To date, the Kepler and K2 missions, and the High Accuracy Radial velocity Planet Searcher (HARPS) spectrograph on the ESO's 3.6-m telescope have found the most exoplanets, and rocky planets in the habitable zone only make up about 1% of them. Coming up in 2018, there's the CHaracterising ExOPlanet Satellite (CHEOPS) for probing known exoplanetary systems, the Transiting Exoplanet Survey Satellite (TESS) to survey the nearest and brightest stars for exoplanets and the James Webb Space Telescope for more detailed atmospheric characterization and direct imaging using coronagraphs.

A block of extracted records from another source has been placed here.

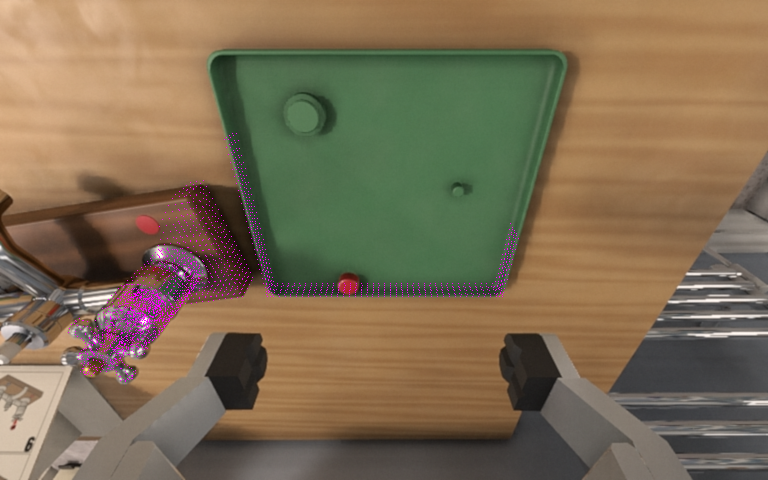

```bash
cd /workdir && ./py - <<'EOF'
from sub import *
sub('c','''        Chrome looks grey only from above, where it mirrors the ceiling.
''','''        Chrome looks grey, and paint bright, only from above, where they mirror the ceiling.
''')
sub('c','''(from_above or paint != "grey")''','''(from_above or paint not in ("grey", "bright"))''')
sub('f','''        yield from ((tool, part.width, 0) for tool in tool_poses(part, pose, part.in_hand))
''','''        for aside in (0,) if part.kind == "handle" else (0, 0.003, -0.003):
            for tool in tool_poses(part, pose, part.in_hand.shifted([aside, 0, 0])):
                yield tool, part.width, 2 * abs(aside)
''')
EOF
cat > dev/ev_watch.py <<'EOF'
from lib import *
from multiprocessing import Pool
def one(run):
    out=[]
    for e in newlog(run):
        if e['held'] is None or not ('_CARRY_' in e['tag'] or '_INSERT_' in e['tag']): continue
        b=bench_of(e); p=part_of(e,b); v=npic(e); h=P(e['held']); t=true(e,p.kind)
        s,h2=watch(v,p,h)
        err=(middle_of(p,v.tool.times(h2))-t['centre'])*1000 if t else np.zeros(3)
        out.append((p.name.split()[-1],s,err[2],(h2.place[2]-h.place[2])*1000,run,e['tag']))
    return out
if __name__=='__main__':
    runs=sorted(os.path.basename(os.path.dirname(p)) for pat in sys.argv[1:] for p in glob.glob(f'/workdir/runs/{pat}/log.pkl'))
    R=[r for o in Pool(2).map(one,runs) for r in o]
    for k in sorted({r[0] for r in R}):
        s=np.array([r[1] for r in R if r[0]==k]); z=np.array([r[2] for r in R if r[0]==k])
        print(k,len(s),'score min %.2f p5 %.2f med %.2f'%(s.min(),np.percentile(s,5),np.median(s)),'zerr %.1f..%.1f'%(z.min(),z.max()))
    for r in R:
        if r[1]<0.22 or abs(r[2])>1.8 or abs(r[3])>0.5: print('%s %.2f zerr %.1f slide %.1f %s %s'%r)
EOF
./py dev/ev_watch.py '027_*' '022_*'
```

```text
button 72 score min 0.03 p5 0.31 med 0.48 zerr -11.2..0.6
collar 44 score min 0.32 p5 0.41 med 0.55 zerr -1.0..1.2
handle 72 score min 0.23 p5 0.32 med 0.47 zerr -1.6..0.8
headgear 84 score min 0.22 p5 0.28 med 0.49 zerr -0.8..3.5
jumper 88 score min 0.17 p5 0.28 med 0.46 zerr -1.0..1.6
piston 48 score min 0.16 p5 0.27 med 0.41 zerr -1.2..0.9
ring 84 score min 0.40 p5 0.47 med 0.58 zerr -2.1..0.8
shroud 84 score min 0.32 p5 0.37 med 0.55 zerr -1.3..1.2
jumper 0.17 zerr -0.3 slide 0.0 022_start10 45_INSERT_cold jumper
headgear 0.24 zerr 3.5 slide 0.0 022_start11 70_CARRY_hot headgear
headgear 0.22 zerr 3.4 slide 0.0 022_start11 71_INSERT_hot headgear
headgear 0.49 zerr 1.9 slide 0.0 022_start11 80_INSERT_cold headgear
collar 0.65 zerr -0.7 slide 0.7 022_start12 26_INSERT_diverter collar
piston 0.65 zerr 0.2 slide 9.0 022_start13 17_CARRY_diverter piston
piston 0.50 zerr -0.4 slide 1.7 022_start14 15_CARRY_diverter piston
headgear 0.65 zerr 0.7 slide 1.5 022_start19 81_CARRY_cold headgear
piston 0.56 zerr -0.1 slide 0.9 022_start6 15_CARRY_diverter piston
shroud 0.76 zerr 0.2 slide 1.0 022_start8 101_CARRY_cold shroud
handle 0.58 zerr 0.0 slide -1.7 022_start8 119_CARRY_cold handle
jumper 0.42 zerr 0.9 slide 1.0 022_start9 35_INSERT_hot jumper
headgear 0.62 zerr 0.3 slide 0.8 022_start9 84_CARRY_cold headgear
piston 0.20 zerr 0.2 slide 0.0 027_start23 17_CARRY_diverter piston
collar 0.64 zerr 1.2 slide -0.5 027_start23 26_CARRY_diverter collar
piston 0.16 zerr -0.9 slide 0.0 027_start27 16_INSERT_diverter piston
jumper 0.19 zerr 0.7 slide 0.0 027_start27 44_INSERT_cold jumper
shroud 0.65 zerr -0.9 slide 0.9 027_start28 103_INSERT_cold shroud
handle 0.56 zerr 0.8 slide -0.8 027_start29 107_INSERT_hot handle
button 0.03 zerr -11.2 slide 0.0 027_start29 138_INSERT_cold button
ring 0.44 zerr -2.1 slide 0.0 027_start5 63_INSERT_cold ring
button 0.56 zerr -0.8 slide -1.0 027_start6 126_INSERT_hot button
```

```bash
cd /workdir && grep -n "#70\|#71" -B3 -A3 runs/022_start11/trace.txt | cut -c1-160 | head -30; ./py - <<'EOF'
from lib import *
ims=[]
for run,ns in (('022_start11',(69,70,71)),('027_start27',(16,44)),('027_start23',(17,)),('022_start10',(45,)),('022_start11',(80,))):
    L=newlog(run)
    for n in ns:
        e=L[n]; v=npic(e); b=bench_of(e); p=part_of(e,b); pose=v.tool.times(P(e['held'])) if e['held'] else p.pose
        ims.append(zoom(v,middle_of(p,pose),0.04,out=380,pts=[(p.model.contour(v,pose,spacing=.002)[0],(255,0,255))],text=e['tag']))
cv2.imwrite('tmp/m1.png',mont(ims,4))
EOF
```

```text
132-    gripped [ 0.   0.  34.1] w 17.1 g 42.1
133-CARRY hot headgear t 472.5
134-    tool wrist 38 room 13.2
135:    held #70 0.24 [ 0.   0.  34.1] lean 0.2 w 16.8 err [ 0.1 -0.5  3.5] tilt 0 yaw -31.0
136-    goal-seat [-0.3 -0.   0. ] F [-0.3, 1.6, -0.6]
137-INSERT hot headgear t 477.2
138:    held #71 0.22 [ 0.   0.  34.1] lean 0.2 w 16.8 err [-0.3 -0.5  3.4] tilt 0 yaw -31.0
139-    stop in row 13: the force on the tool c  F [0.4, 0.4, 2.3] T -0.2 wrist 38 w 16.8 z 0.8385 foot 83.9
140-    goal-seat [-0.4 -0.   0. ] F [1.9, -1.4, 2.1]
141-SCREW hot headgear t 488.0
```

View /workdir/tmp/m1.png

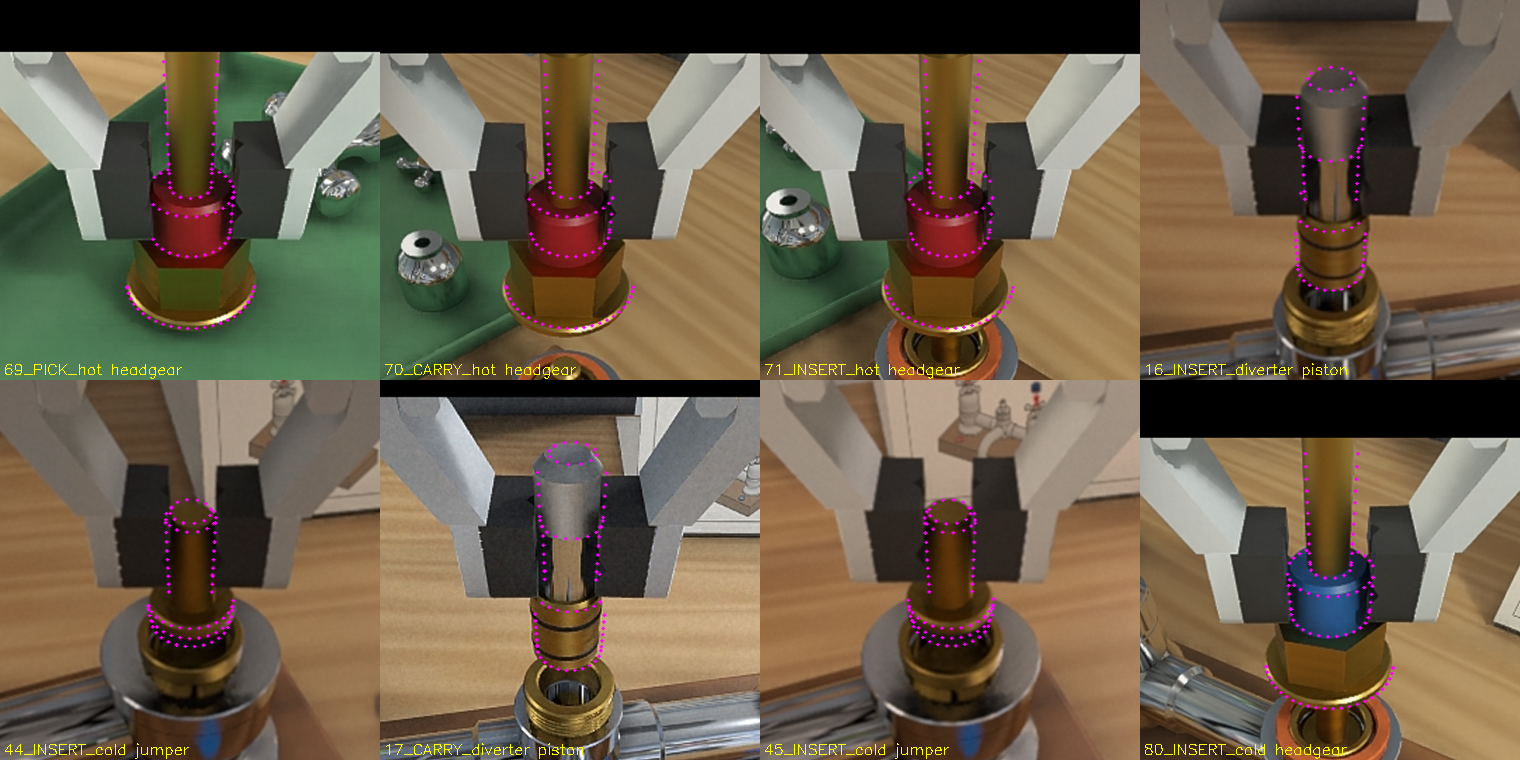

In general, apart from detection, we are starting to characterize exoplanets — even observing clouds on Gliese 1214 b (a candidate for an oceanic planet4) and ‘weather’ on HAT-P-7b, a hot gas giant5. Further understanding will come from more observations, but we also need more sophisticated models and interdisciplinary collaborations with experts on climate, clouds and aerosols. Moreover, it will be critical to assess whether and how atmospheres affect measurements. Additionally, there are factors that have only begun to be considered: the effect of tidal locking, star activity and its solar wind, magnetospheres, plus exomoons and exocomets. It is also clear that the Solar System is not the standard planetary model. What an exciting time for exoplanetary science!
Wolszczan, A. & Frail, D. A. Nature 355, 145–147 (1992).
Jenkins, J. M. et al. Astron. J. 150, 56 (2015).
Gillon, M. et al. Nature 542, 456–460 (2017).
Charbonneau, D. Nature 462, 891–894 (2009).
Armstrong, D. J. et al. Nat. Astron. 1, 0004 (2016).